– Мне кажется, мы поступаем неправильно, – голос отца почти достигает цели, она поворачивает голову, и он тоже не хочет встречаться с ней взглядами, – Мы просто пытаемся от нее избавиться, она же живой человек, Мораг, она наша дочь, и ты просто хочешь решить проблему, убрав ее с глаз.

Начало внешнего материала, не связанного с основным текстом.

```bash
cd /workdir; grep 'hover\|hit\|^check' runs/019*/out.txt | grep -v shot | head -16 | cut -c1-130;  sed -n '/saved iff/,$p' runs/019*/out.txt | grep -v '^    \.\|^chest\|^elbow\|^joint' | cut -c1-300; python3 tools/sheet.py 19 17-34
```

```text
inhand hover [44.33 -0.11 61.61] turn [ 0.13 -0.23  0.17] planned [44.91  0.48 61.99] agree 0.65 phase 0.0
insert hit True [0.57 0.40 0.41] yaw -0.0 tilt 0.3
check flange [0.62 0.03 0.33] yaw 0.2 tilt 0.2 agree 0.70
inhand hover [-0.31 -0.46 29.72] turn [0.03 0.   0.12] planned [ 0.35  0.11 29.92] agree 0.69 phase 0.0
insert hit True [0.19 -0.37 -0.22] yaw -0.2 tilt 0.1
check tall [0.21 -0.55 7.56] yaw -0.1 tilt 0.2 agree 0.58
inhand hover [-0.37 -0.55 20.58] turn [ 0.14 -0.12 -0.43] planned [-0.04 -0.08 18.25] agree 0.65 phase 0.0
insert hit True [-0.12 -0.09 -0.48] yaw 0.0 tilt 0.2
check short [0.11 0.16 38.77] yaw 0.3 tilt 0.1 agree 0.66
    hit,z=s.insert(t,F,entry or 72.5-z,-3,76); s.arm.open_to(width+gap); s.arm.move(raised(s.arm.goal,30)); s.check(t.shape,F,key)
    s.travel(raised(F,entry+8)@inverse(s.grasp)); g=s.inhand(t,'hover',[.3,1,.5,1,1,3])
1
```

Он послушает ее? Он старается ее не слушать, в ее голосе – яд, в ее голосе – четыре сущности и мы разлагаемся, мы разлагаемся, папа, этот дом сгнил изнутри.
Па-па.
Первое слово.
Отмирает и отваливается, как только она к нему прикасается.
Она опускает взгляд. Накрывает новым бессилием.
Жить хотелось бешено, когда-то жизнь была бешеной, в ней были картины, в ней была страсть, в ней было что-то безудержное. Жить хотелось, жить не хотелось, грань стирается.
Все осыпается серым пеплом, стоит ей дотронуться.
Голос женщины в белом пальто догоняет ее, –
– НЕ СМЕЙ меня винить.
– Что ты мне сделаешь? Что ты можешь мне сделать, что ты еще можешь у меня отнять? У меня НИЧЕГО не осталось, ничего, что можно было бы отнять. Посмотри на нее, это мой единственный ребенок, других не будет, что еще можно со мной сделать?! Если бы ты был рядом, если бы ты был здесь, этого могло бы и не случиться. Ты всегда бежал, с самой первой секунды. Это твои дурацкие гены, это твоя глупая бабка, она была такой же, тоже видела их, это все ты, все ты!
Когда ее взгляд фокусируется на.. матери. Женщине в белом, она отходит от нее на шаг, как от прокаженной.
Ее слова здесь, здесь, у нее ничего не осталось, ничего не осталось, и четыре сущности ползают по ним, как мерзкие жучки, у нас ничего не осталось.
О, мама.
МЫ НИКОГДА НЕ ВОЗВРАЩАЕМСЯ ДОМОЙ, ТЕПЕРЬ И ДОМА НЕТ.
Они ругаются еще долго, бросают друг в друга острые слова, в этой войне нет выживших, а в этом конфликте – о, в нем нет виноватых.
Она прижимается лбом к стеклу в машине, слушает равномерный гул.
Лучше дочь, обретшая бога. Это спасет их публичный имидж.
Она не больна.
Она даже не жива по-настоящему.
Ей на секунду хочется услышать имя, отчаянно хочется услышать свое имя, но этого не происходит, имя, дайте мне имя.
У крыльца выбросят как котенка в коробке, пристроят в хорошие руки.
ХОРОШИЕ МЕРТВЫЕ РУКИ, МЕРТВЫЕ, МЕРТВЫЕ, МЕРТВЫЕ ПОВСЮДУ.
Она понятия не имеет, что это воспоминание останется с ней надолго, будет тревожить ее ночами, белая женщина, холодная и равнодушная, смотрит мимо нее.
Даже не по имени. Это. Будто ее и не было.
Ее действительно не было.
Целых шесть лет.
Глава 10
Оказываться с людьми на расстоянии телефонного звонка одновременно комично и чуточку грустно, ты слышишь голос и хочешь прикоснуться – у тебя ничего не выходит. Гениальное и душераздирающее изобретение человечества. Еще одно.
Я слышу как он улыбается в трубку, мое с ним знакомство начинается с голоса, я помню это четко, я зацепляюсь в первую очередь за голос, который касается ушной раковины мягко, проникает внутрь и заворачивается вокруг моего сердца.
– Привет.
Я не знаю, от чего это зависит и как у него это получается, он получает меня в полное распоряжение, мое полное внимание на первом «привет», я вспоминаю, где у меня кнопка, которая включает смех.
Однажды Тони говорит мне: Вы с Артом открываете друг друга с лучшей стороны. Я редко вижу брата таким, как вижу его с тобой. Ты почти как я, только спокойнее. А я, безусловно, лучший человек на свете.
Тогда я смущаюсь и смеюсь: Да, солнышко, уровень шума у тебя скорее как у Ланы.